Now let’s say you have found a physician you like and have come home with renewed hope. Maybe there’s a pile of nutraceuticals in the bag, along with instructions of how, with what, and when to take said supplements. Along with the hope of healing, is there also the urge to hurry it up? If so, stop right there, read and repeat this out loud: “Just because SOME is good, does not mean MORE is BETTER.” The body systems are meant to work in harmony. Too much of something can be worse than nothing, due to throwing off the balance in one system, which then unbalances other systems of the body. Follow the plan that has been laid out for your particular circumstances. Give that plan a chance to work.

                                                                       

Another problem that can destroy a good plan has to do with whatever the favorite health information source has put out lately.
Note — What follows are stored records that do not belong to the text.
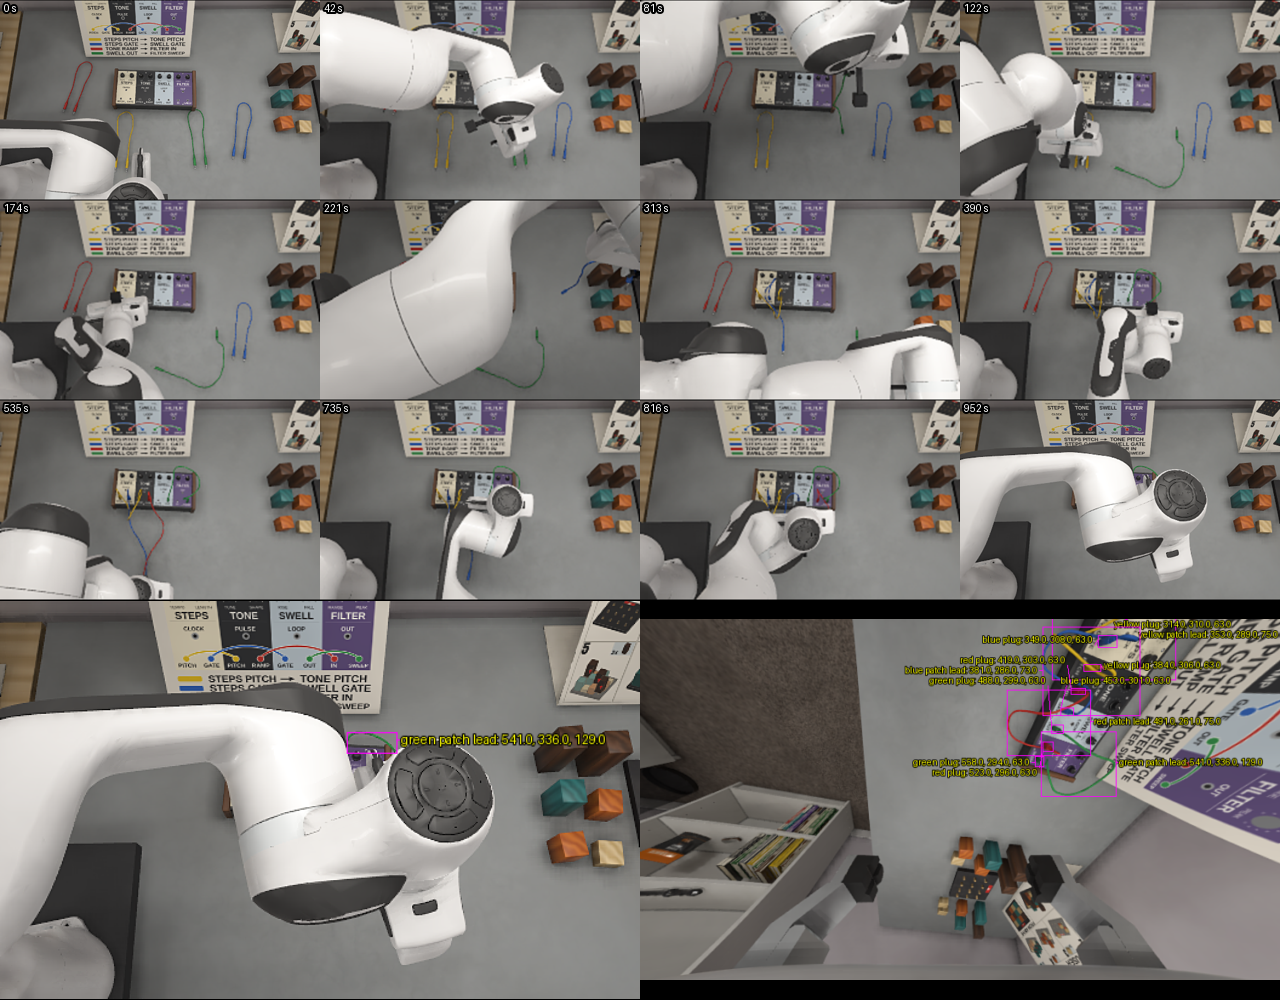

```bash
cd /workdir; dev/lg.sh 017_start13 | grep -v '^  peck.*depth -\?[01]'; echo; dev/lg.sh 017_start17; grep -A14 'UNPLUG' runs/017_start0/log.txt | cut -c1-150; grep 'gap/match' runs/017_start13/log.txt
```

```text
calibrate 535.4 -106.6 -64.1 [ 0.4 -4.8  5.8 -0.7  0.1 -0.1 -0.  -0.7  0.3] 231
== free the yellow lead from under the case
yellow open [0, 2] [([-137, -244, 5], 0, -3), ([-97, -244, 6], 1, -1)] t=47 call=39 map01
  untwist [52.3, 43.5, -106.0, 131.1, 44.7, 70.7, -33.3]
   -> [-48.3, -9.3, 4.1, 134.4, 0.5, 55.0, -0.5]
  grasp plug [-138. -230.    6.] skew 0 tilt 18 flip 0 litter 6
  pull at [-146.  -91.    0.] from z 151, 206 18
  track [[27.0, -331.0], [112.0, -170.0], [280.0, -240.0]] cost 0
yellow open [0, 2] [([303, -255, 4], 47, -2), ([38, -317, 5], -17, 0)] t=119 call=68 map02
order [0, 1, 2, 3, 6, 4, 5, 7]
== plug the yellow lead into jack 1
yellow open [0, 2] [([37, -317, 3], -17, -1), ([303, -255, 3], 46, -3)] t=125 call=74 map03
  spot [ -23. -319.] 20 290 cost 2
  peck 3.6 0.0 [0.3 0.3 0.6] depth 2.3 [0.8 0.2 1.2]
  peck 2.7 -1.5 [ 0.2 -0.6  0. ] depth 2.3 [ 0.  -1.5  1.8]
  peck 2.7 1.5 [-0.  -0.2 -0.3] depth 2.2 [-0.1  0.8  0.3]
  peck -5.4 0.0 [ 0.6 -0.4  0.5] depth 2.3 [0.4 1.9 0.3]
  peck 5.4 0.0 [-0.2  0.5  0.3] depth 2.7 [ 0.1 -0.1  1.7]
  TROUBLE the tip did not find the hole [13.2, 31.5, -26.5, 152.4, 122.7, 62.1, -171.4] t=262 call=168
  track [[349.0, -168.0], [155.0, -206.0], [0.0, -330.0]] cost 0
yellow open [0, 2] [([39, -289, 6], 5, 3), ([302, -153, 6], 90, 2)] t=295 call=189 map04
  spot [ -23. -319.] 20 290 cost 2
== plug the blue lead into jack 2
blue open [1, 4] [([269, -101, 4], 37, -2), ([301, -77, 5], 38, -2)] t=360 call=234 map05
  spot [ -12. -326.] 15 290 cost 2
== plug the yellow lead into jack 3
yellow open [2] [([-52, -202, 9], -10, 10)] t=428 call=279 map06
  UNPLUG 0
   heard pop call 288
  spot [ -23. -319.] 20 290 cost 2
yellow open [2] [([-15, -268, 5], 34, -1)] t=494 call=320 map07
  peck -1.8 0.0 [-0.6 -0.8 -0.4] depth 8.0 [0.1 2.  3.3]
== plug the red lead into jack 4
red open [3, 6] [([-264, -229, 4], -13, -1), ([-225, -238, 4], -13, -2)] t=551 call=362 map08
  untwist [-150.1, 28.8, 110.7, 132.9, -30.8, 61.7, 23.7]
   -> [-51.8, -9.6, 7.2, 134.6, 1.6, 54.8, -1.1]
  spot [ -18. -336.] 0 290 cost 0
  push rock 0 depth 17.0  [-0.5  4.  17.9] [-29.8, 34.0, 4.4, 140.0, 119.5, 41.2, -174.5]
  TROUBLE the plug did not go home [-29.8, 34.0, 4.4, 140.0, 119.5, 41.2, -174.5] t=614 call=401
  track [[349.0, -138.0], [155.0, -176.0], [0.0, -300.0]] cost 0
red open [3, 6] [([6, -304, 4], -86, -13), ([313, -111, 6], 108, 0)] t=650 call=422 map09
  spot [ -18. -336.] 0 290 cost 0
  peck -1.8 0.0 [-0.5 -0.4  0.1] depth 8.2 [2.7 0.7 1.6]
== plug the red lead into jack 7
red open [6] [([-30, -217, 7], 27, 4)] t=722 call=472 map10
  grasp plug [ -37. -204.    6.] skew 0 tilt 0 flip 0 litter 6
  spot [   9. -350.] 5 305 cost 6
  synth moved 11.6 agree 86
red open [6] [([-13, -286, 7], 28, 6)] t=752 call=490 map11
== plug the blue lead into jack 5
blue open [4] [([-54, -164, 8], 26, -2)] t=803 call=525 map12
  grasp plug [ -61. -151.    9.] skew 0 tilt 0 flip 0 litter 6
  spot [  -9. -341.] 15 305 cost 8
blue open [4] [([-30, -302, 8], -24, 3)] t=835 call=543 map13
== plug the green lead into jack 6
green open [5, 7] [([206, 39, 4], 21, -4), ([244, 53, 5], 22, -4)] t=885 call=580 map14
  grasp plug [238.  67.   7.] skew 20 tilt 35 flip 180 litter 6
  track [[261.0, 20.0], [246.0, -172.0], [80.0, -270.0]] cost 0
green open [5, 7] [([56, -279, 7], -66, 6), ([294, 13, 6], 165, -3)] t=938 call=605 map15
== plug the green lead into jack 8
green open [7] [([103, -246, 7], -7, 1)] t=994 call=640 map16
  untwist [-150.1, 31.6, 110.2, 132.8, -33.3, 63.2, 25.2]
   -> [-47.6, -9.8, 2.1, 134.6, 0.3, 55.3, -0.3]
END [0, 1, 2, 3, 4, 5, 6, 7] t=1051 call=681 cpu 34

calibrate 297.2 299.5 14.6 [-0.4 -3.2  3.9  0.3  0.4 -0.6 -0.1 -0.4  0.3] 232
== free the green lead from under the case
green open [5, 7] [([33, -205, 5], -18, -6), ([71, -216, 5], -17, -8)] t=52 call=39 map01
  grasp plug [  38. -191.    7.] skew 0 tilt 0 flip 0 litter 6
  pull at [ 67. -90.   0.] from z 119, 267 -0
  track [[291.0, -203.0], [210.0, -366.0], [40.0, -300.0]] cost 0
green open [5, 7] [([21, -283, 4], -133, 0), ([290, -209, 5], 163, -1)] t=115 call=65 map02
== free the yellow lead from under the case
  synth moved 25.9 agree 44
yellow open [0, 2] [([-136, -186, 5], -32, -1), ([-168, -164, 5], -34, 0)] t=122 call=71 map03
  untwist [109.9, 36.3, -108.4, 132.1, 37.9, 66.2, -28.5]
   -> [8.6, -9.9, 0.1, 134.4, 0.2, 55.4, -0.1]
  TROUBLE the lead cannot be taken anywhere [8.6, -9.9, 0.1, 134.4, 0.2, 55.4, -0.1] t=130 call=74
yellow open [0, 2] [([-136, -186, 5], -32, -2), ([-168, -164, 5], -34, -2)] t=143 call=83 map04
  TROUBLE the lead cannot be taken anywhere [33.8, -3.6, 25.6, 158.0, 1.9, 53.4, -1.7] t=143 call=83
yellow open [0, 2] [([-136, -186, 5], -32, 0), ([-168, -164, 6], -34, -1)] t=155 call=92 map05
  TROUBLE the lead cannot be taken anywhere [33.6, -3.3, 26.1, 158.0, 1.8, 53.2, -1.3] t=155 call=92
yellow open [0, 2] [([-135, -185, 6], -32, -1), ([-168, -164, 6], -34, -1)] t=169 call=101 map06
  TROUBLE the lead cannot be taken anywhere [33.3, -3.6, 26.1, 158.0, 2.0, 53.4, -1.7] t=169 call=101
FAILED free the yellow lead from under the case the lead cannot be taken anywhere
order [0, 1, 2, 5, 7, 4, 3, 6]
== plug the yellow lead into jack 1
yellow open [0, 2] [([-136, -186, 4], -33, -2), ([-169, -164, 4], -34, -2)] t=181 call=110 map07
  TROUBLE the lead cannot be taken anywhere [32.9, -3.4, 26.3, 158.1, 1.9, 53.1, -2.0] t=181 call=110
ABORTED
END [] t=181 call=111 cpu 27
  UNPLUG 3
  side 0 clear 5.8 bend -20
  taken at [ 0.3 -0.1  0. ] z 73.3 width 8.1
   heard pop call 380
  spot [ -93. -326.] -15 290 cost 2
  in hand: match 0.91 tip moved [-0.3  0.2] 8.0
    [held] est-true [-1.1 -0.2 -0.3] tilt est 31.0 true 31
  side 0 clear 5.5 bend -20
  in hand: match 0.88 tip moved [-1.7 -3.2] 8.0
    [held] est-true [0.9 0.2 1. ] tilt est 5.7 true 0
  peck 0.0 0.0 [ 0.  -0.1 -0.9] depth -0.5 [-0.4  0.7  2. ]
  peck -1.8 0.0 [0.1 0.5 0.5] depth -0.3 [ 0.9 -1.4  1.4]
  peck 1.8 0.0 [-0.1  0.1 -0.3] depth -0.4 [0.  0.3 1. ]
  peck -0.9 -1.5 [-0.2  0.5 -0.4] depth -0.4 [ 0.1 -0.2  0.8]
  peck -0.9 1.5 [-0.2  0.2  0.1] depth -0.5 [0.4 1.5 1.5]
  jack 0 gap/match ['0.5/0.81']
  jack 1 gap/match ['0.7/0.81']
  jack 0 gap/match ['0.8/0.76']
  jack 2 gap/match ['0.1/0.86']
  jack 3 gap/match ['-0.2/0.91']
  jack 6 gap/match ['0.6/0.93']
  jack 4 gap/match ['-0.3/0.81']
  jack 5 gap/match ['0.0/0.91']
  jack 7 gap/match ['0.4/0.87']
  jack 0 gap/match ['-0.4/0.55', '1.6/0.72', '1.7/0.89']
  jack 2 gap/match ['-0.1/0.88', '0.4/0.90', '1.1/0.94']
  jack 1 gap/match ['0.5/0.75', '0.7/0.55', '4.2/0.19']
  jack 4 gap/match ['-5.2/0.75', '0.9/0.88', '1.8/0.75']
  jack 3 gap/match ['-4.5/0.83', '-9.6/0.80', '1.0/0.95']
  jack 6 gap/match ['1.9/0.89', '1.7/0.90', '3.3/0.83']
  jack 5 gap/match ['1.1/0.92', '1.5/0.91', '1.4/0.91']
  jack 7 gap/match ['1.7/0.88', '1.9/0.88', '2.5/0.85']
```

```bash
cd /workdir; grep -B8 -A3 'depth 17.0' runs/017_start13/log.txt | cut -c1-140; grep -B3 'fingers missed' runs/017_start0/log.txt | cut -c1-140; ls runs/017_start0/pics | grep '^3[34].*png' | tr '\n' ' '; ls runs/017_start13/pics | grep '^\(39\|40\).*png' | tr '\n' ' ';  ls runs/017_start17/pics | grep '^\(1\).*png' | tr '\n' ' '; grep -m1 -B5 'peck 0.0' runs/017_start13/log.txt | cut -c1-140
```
Most supplement articles go into great detail of all the fantastic things that a particular substance can do. Even the best nutraceutical is not the ideal thing to take when added to other supplements in the plan indiscriminately. In fact, some substances can react badly when combined with others, as well as inactivate each other. Many minerals compete for the same binding sites, so when taken together, the desired effect is lost. Some drugs and natural supplements are also affected by foods, grapefruit being the most common problem item.

                                                                       

The bottom line here is that common sense is required of both physician AND patient; please keep that in mind. Do the research on both the health issues as well as any drugs or nutraceuticals suggested. The body is an

incredible creation that is meant to heal itself. Remove the obstacles to healing, cleanse and nurture the body, and it will indeed heal, in most cases.